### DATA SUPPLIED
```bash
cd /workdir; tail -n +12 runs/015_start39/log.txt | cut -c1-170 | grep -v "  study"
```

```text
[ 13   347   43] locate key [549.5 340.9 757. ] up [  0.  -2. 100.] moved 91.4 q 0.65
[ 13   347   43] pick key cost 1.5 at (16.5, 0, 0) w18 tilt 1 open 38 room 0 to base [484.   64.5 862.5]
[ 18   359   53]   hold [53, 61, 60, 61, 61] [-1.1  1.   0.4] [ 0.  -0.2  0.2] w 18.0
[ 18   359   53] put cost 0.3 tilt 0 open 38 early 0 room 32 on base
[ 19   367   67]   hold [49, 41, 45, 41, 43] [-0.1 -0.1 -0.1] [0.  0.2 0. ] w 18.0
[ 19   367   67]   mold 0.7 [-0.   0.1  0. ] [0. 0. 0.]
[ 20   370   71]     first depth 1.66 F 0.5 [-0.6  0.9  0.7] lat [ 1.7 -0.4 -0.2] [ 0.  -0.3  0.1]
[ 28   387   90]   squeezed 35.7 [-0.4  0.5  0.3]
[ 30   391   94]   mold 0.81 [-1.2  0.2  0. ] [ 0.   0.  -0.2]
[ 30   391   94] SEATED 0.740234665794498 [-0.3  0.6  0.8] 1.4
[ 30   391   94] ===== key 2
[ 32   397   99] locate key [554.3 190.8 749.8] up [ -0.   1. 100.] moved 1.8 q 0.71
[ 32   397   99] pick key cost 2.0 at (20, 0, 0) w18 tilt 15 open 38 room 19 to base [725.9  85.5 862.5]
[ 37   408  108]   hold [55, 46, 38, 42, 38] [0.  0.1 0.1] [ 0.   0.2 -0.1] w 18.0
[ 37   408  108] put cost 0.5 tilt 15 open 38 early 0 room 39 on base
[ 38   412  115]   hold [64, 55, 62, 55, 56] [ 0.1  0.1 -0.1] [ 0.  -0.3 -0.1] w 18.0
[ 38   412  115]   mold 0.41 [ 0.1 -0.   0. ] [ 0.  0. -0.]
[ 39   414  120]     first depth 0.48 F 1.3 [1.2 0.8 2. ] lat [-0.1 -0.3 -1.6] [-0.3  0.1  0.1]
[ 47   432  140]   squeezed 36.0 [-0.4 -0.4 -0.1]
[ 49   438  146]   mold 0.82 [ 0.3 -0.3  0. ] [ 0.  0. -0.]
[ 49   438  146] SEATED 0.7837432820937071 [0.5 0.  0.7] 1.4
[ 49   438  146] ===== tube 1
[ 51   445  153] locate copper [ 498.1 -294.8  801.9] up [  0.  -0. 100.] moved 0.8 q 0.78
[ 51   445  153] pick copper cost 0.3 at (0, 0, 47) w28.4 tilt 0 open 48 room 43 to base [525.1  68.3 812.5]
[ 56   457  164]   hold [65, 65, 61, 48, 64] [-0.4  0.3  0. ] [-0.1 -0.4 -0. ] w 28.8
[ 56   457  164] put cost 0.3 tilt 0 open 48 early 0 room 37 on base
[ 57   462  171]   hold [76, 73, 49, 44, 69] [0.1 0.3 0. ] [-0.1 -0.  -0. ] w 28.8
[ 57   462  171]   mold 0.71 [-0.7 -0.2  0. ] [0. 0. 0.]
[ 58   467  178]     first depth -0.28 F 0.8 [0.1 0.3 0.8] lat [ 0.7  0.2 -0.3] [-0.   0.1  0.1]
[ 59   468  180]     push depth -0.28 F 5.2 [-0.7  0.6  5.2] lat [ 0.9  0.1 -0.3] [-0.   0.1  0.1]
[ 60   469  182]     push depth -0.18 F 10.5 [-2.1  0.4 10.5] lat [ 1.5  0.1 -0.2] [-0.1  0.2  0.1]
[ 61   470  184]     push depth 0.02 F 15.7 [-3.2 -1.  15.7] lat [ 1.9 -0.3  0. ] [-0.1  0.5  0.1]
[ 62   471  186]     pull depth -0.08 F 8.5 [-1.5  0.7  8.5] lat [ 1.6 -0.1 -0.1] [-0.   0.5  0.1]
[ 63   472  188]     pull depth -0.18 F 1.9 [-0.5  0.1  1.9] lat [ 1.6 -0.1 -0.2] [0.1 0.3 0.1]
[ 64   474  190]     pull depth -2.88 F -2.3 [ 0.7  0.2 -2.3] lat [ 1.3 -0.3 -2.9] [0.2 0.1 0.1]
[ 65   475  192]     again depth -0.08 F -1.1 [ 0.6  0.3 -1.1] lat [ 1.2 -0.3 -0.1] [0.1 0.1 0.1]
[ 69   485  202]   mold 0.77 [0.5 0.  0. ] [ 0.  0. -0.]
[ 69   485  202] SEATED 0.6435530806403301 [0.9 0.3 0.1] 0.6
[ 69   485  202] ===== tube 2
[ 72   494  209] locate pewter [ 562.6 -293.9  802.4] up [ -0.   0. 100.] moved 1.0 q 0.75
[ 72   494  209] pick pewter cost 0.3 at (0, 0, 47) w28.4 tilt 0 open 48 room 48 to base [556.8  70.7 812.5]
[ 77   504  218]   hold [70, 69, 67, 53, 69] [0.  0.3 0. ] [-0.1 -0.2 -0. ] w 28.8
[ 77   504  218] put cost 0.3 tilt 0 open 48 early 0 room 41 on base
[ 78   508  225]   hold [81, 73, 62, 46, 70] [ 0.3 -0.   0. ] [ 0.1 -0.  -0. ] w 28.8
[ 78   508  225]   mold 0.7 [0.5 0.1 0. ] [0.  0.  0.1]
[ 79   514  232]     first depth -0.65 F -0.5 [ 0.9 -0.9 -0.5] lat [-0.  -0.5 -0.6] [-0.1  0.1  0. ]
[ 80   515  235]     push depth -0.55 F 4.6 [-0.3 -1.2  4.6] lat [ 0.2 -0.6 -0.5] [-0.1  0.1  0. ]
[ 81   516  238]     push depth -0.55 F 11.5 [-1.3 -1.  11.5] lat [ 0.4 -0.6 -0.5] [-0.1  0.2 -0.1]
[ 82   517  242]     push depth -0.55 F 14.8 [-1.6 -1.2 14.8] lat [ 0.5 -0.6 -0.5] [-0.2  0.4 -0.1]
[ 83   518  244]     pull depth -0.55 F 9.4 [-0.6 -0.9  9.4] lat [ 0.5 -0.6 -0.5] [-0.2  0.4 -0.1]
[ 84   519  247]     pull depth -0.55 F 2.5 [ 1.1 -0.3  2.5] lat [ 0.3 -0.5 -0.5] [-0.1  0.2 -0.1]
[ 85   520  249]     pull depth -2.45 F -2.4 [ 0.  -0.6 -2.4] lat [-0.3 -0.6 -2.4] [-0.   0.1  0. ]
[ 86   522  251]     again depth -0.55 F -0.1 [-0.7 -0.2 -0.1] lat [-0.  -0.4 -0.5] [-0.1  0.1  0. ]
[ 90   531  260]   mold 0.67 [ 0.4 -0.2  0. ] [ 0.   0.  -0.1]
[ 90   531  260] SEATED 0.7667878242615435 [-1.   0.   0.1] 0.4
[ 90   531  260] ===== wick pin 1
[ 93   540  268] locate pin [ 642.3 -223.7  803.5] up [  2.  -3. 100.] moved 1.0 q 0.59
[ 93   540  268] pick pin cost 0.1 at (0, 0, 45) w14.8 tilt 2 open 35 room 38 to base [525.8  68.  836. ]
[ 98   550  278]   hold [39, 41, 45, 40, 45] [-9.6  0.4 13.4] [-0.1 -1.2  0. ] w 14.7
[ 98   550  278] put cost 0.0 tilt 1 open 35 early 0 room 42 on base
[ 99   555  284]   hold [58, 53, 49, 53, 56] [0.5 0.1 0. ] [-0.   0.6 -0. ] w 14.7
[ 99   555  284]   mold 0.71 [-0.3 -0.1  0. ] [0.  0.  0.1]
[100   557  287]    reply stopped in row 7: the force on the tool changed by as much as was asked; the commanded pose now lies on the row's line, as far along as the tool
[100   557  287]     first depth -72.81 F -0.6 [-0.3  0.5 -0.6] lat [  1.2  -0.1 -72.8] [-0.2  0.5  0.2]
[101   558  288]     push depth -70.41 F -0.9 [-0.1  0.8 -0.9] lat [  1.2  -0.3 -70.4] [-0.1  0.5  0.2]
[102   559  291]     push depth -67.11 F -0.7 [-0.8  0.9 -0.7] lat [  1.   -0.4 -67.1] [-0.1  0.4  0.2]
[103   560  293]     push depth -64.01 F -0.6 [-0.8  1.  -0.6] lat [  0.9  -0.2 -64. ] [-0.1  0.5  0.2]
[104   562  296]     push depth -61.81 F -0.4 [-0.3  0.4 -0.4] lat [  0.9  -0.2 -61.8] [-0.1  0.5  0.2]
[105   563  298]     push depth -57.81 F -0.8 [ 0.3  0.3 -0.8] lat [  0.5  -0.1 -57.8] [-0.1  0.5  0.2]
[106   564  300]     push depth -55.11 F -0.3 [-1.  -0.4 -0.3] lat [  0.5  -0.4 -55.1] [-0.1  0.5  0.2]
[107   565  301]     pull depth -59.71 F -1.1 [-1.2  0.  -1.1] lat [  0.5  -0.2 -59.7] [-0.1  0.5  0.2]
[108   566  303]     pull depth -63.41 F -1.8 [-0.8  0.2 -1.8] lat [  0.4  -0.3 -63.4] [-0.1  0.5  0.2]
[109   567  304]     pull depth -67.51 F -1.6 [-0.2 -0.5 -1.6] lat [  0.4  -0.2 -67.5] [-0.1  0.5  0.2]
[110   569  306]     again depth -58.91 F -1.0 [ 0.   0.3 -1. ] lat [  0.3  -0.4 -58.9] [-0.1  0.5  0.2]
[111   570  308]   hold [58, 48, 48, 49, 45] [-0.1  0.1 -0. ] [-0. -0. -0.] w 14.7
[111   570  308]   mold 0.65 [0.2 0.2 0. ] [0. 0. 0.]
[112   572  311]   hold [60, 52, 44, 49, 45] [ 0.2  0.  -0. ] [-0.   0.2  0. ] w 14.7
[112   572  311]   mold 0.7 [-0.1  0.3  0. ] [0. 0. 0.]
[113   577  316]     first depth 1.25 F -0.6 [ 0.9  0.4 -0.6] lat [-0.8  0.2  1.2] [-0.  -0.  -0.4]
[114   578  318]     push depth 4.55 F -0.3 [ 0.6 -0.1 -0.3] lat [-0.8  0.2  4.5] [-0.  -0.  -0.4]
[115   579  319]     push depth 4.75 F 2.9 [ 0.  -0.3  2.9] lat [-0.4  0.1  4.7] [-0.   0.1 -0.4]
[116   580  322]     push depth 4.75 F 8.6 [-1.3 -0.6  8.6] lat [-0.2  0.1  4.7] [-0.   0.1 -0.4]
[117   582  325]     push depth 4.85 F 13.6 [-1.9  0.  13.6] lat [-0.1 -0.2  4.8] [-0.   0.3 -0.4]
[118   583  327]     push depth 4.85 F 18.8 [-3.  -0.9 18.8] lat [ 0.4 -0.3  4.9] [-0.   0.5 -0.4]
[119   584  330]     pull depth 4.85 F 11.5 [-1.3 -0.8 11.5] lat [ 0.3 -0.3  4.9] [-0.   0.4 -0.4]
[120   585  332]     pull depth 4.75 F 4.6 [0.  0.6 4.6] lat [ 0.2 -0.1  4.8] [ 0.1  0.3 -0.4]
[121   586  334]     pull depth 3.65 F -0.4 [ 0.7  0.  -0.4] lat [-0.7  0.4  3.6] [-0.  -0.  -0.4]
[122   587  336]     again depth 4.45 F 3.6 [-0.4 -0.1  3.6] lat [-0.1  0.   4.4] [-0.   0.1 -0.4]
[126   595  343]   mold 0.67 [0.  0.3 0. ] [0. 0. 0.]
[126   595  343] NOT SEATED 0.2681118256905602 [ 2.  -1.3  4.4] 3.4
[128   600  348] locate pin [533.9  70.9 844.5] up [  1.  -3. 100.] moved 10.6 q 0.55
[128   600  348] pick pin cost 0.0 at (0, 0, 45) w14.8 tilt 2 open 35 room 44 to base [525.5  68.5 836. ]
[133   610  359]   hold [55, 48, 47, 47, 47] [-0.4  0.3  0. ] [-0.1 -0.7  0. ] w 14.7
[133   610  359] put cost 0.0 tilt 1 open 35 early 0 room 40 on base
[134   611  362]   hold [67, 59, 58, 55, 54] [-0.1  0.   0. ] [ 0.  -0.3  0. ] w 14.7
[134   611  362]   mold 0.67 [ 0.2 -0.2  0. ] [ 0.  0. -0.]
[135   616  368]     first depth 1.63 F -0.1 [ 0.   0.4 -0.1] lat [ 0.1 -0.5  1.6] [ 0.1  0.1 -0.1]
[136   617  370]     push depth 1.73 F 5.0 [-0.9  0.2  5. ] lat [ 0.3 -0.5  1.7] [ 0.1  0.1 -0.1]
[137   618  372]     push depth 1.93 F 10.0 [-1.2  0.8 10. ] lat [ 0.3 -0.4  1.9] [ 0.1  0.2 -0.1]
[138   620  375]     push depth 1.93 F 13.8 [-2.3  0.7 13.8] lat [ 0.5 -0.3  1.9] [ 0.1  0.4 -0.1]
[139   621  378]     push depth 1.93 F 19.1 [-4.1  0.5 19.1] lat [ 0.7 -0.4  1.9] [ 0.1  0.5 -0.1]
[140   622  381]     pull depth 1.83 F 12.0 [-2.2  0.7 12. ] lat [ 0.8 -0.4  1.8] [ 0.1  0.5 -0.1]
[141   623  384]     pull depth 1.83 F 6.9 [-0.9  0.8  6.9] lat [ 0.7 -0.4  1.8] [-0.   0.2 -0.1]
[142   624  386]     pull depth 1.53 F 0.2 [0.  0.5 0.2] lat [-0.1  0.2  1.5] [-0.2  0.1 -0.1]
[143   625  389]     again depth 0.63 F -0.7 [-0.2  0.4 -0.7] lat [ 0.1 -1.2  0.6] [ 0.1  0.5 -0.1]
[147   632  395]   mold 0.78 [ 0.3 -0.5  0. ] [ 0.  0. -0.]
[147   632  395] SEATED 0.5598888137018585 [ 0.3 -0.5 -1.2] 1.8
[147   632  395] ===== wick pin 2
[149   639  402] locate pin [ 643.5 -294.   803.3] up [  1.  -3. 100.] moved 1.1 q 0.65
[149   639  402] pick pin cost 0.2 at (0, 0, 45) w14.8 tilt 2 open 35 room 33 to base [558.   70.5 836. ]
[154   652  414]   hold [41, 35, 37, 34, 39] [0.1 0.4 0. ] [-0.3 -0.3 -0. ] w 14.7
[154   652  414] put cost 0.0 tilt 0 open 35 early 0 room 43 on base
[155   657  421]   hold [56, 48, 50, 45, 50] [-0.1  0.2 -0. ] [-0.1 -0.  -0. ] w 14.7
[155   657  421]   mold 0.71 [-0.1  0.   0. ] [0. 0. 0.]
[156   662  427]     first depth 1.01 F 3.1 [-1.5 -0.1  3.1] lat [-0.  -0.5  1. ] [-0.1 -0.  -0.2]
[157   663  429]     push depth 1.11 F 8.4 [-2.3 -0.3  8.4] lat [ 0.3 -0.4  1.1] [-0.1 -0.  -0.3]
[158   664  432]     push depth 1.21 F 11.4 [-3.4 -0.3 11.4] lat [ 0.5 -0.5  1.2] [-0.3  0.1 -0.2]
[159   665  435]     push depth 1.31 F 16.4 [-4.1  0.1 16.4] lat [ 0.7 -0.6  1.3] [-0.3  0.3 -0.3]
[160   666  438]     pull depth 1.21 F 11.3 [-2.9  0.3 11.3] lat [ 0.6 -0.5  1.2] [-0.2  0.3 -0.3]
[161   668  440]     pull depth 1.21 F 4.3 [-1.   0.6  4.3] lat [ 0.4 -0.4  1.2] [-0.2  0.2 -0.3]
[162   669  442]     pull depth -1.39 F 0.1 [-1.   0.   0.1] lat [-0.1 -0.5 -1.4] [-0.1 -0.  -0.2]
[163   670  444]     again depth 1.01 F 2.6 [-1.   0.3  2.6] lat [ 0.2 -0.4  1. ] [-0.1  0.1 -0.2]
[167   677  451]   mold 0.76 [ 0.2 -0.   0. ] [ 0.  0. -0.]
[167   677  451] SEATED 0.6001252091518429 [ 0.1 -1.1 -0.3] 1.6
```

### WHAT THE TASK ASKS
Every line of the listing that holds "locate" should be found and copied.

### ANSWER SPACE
[ 13   347   43] locate key [549.5 340.9 757. ] up [  0.  -2. 100.] moved 91.4 q 0.65
[ 32   397   99] locate key [554.3 190.8 749.8] up [ -0.   1. 100.] moved 1.8 q 0.71
[ 51   445  153] locate copper [ 498.1 -294.8  801.9] up [  0.  -0. 100.] moved 0.8 q 0.78
[ 72   494  209] locate pewter [ 562.6 -293.9  802.4] up [ -0.   0. 100.] moved 1.0 q 0.75
[ 93   540  268] locate pin [ 642.3 -223.7  803.5] up [  2.  -3. 100.] moved 1.0 q 0.59
[128   600  348] locate pin [533.9  70.9 844.5] up [  1.  -3. 100.] moved 10.6 q 0.55
[149   639  402] locate pin [ 643.5 -294.   803.3] up [  1.  -3. 100.] moved 1.1 q 0.65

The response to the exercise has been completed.